It is not unusual for a dedicated Oracle server to have multiple CPUs. Learn to take advantage of parallel processing and increase query performance using the Oracle Parallel Query feature. Get an overview of how best to implement OPQ in your enterprise.


One of the latest trends is for systems to have more and more CPUs inside a single server. Using symmetric multiprocessing (SMP) servers, it is not uncommon for an Oracle server to have 8, 16, or 32 CPUs, along with many gigabytes of RAM for the Oracle SGA regions.

Oracle has kept pace with these changes and offers a wealth of facilities to take advantage of multiple CPUs. Starting with Oracle8i, Oracle implemented parallelism in virtually every database function, including SQL access (full-table scans), parallel data manipulation, and parallel recovery. The challenge for Oracle professionals is to configure their databases to use as many of the CPUs as possible.

One of the best ways to implement parallelism in an Oracle environment is to use Oracle Parallel Query (OPQ). I'll discuss how OPQ works and how you can use it to improve response time in large full-table scans, to invoke parallel rollbacks, and more.

Using OPQ
When Oracle has to perform a legitimate, large, full-table scan, OPQ can make a dramatic difference in the response time. Using OPQ, Oracle partitions the table into logical chunks as shown in Figure A.

Figure A
An OPQ partitioned table


Once the table has been partitioned into pieces, Oracle fires off parallel query slaves (sometimes called factotum processes), and each slave simultaneously reads a piece of the large table. Upon completion of all slave processes, Oracle passes the results back to a parallel query coordinator, which will reassemble the data, perform a sort if required, and return the results back to the end user. OPQ can give you almost infinite scalability, so very large full-table scans that used to take many minutes can now be completed with sub-second response times.

OPQ is heavily influenced by the number of processors involved, and full-table scans can be hugely improved by running them in parallel, with the optimum normally achieved by using N-1 parallel processes (where N=the number of CPUs on your dedicated Oracle server).

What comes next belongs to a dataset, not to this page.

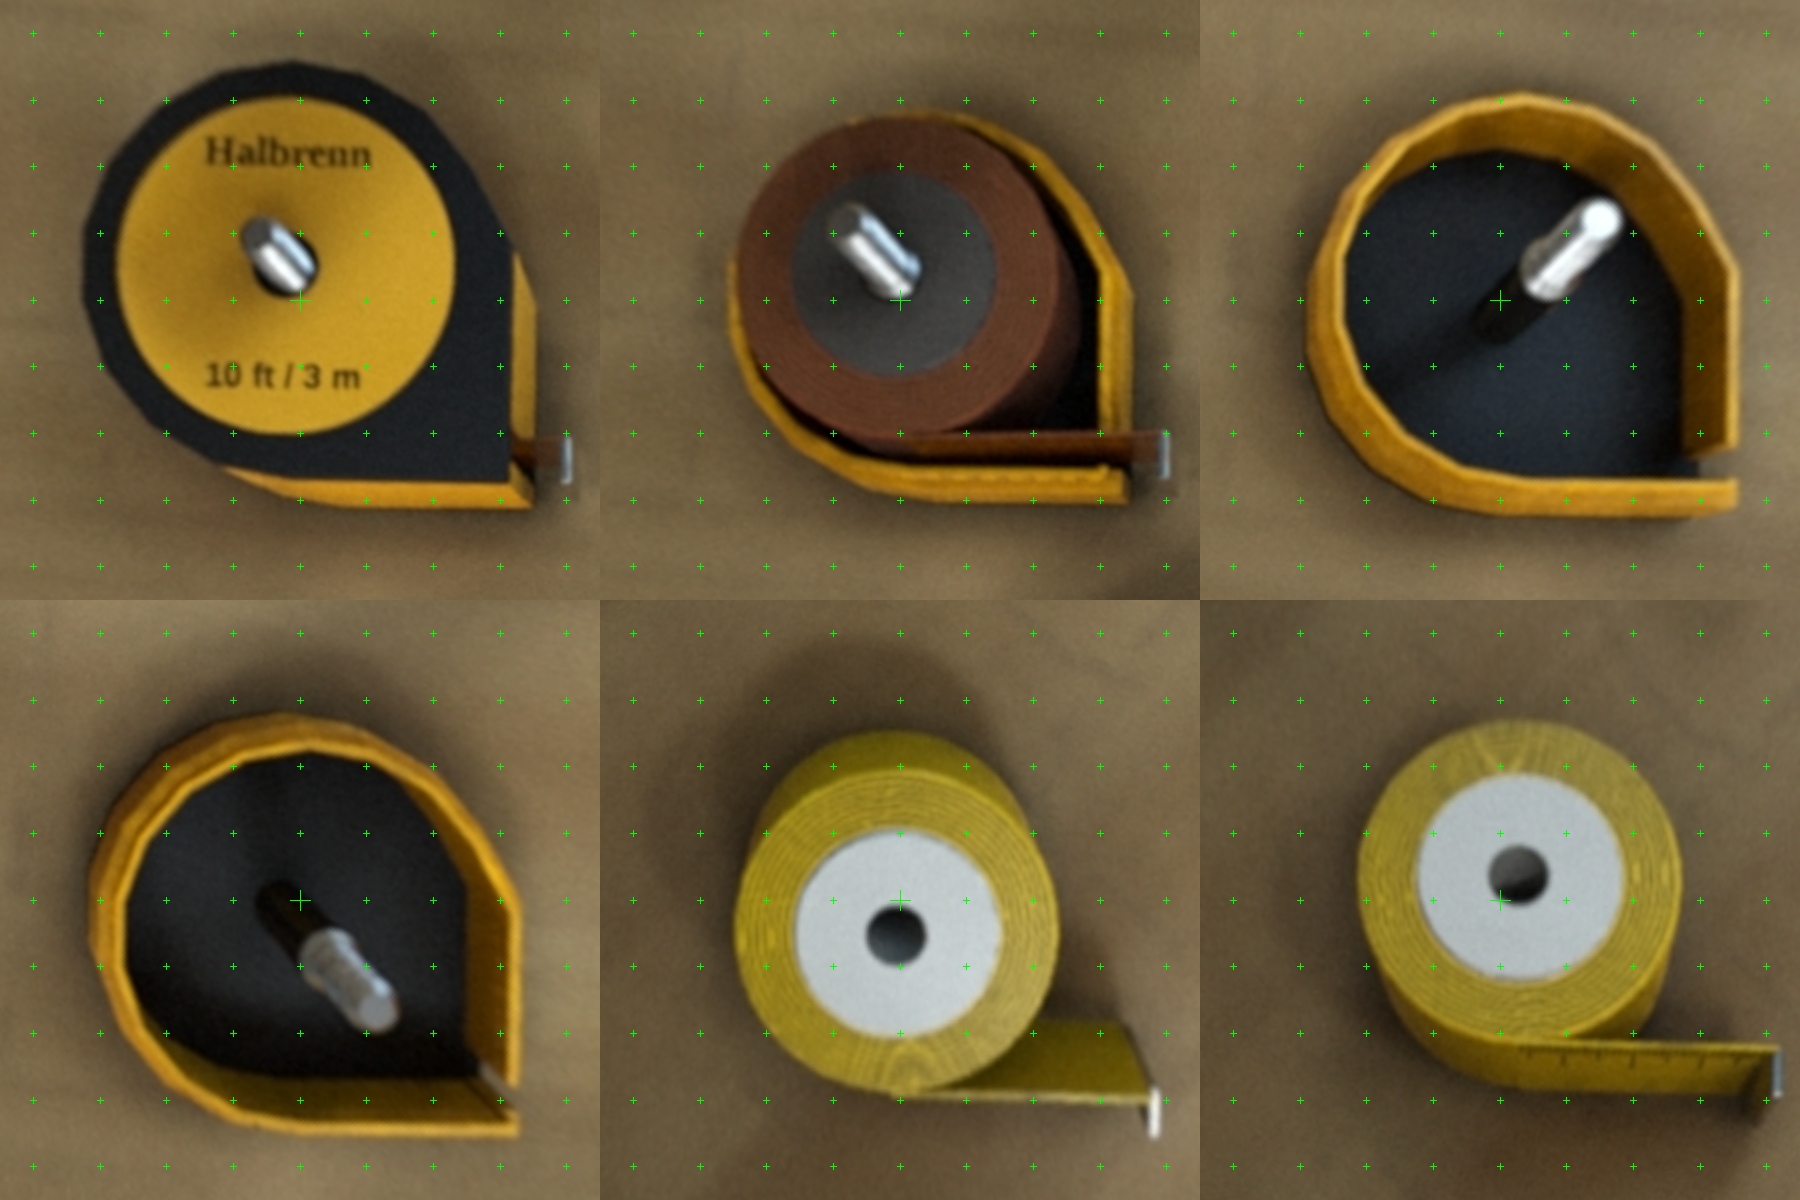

It’s also very important to note that Oracle9i can detect the external environment, including the specific number of CPUs on your server. At install time, Oracle 9i examines the number of CPUs on your server, sets a parameter called cpu_count, and uses the cpu_count for the default values of several important initialization parameters. These initialization parameters influence the way Oracle processes internal queries.

The following are some of the parameters that Oracle sets at install time, based upon the cpu_count:
  • fast_start_parallel_rollback
  • parallel_max_servers
  • log_buffer
  • db_block_lru_latches

Let’s take a closer look at how the number of CPUs influences these parameters.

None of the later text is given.